If $X$ admits a Hausdorff compactification, then $X$ is locally compact? I read that if $X$ admits a Hausdorff compactification, that is a compact Hausdorff $C$ such that $X$ is homeomorphic to an open dense subset of $C$, then $X$ is locally compact. Why is that?
 A: Because if $C$ is compact Hausdorff, any open subset of it is locally compact (and Hausdorff). So if $X$ embeds as an open (dense) subset of $C$ it is also locally compact and Hausdorff as its embedded image is. 
A: The statement you wrote is false, but it becomes true if you instead consider the one point compactification, rather than an arbitrary one.

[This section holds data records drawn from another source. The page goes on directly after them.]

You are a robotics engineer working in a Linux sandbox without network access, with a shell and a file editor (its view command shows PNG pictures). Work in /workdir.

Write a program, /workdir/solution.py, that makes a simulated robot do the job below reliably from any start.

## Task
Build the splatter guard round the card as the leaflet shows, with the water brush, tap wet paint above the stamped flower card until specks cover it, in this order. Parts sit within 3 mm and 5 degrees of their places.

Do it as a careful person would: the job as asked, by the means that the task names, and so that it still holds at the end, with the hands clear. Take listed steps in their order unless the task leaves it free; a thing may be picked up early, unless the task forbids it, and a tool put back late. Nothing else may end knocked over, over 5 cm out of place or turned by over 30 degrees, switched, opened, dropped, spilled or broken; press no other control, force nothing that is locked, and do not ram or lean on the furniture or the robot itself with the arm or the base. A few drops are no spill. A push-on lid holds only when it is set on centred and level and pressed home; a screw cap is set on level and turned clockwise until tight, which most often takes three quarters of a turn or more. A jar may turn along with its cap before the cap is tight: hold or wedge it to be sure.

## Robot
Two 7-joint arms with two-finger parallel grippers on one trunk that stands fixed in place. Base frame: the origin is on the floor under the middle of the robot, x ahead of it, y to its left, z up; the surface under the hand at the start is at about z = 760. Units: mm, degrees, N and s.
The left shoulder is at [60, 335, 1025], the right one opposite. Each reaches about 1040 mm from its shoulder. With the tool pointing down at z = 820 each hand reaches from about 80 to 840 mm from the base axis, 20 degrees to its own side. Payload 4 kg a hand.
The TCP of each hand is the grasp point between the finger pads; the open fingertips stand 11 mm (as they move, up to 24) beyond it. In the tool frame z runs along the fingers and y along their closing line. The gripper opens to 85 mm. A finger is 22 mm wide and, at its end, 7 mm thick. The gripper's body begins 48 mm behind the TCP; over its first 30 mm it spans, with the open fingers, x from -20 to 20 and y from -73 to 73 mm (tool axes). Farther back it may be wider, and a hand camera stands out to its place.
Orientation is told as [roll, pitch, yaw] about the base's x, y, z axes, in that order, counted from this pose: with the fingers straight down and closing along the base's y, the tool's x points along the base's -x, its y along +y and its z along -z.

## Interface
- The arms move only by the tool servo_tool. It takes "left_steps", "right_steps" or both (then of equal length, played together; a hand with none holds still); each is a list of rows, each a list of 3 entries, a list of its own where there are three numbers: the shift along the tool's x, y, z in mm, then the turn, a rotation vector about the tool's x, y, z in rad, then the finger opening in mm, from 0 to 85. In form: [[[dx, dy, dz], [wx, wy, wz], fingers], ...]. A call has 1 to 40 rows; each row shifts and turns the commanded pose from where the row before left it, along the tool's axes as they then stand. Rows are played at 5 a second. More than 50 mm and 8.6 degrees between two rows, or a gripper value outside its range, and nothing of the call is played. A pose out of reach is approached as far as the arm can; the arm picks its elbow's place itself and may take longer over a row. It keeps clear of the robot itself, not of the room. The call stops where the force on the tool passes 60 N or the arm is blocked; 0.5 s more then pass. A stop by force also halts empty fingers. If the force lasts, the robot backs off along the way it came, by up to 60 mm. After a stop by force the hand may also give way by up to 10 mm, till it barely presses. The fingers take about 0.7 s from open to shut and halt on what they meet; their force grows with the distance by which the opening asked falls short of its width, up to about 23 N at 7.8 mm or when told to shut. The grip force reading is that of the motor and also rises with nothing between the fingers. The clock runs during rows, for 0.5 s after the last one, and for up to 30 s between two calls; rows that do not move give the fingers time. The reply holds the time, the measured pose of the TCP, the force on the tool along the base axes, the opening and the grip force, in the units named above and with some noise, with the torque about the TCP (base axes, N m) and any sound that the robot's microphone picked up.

Let $ X' = X \cup \{\infty\} $ denote the one point compactification of $ X $. Let $ x \in X $. We suppose $ X' $ is Hausdorff, so let $ U $ and $ V $ be disjoint open sets such that $ x \in U $ and $ \infty \in V $. Then $ V $ is an open neighborhood of infinity, so by defintion of the topology of $ X' $, there is some compact closed set $ K $ in $ X $ such that $ V = X'-K $. Then as $ U \cap V = \emptyset $, $ U \subseteq X' - V = K $. Then as $ K $ is closed in $ X $, $ \overline{U} \subseteq K $. Then as $ K $ is compact and $ \overline{U} $ is closed, $ \overline{U} $ is compact, and is therefore a compact neighborhood of $ x $. Thus, $ X $ is locally compact.
In fact, the converse is true as well. A locally compact Hausdorff space admits a Hausdorff one point compactification.